Africa’s ICT Entrepreneurs – On the Brink of the Long Summer of Love

For over a decade, Africa’s ICT entrepreneurs have struggled to make sense of how to innovate and make money on a continent that was largely connected to the outside world by satellite and extremely expensive fibre.

Fibre cable
Fibre cable

Now with cheaper wholesale bandwidth and falling retail prices, the season is going from an unforgiving winter to perhaps a long Summer of Love. Russell Southwood looks at the changes afoot that are helping Africa’s ICT entrepreneurs stand a better chance of success.

When we started Balancing Act 12 years ago, Africa’s ICT entrepreneurs were talking about a whole range of services and applications but none of the basics – like bandwidth, a critical mass of users, transaction technologies and finance – were in place. Over the last 12 months, many different things have begun to fall into place under each of these headings. Launches like Eskimi and Spinlet have turned the usual entrepreneurial road map for Africa round a different way.
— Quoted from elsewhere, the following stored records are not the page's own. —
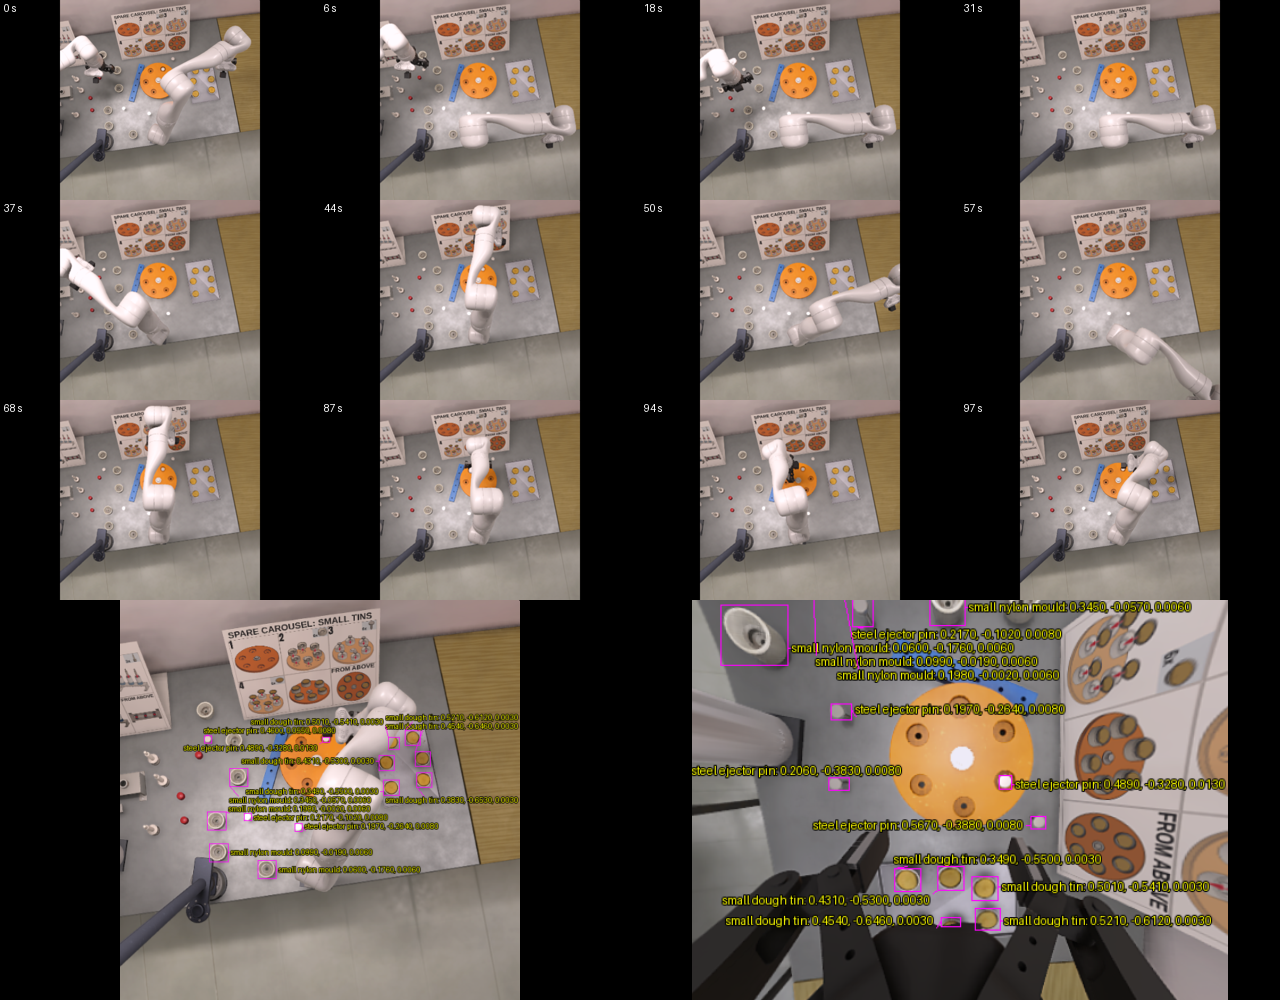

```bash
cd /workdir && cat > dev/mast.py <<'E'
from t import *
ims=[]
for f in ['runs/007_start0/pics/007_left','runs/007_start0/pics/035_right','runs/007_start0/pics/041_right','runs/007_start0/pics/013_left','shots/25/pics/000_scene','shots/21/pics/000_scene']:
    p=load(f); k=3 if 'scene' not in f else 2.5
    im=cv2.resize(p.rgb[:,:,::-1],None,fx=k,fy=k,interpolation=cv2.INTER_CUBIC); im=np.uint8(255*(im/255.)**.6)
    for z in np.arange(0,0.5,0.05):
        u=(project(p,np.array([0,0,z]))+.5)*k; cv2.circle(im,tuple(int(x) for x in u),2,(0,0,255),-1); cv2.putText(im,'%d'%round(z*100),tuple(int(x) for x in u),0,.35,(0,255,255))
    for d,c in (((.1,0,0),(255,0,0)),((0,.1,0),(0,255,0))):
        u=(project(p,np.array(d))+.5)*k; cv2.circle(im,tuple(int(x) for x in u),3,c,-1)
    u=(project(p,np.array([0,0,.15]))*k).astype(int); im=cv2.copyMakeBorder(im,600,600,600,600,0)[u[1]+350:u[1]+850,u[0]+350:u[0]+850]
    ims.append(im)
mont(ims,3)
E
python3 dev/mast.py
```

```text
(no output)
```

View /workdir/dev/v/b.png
But what has been as impressive has been the growth of soft networks and hard, physical infrastructure like incubators and the way that these things have created links between Africa’s innovators and the rest of the world.

VC4 Africa started in 2007 when Ben White went to a meeting of the African Venture Capital Association in Dakar. It became clear at this meeting that its members were all focused on the “big deals” and that there was a gap in small-scale, start-up finance. As co-founder Ben White of VC4Africa told us:”Micro-finance is very limiting. It’s just too small. So there’s a missing middle between it and the big deals.”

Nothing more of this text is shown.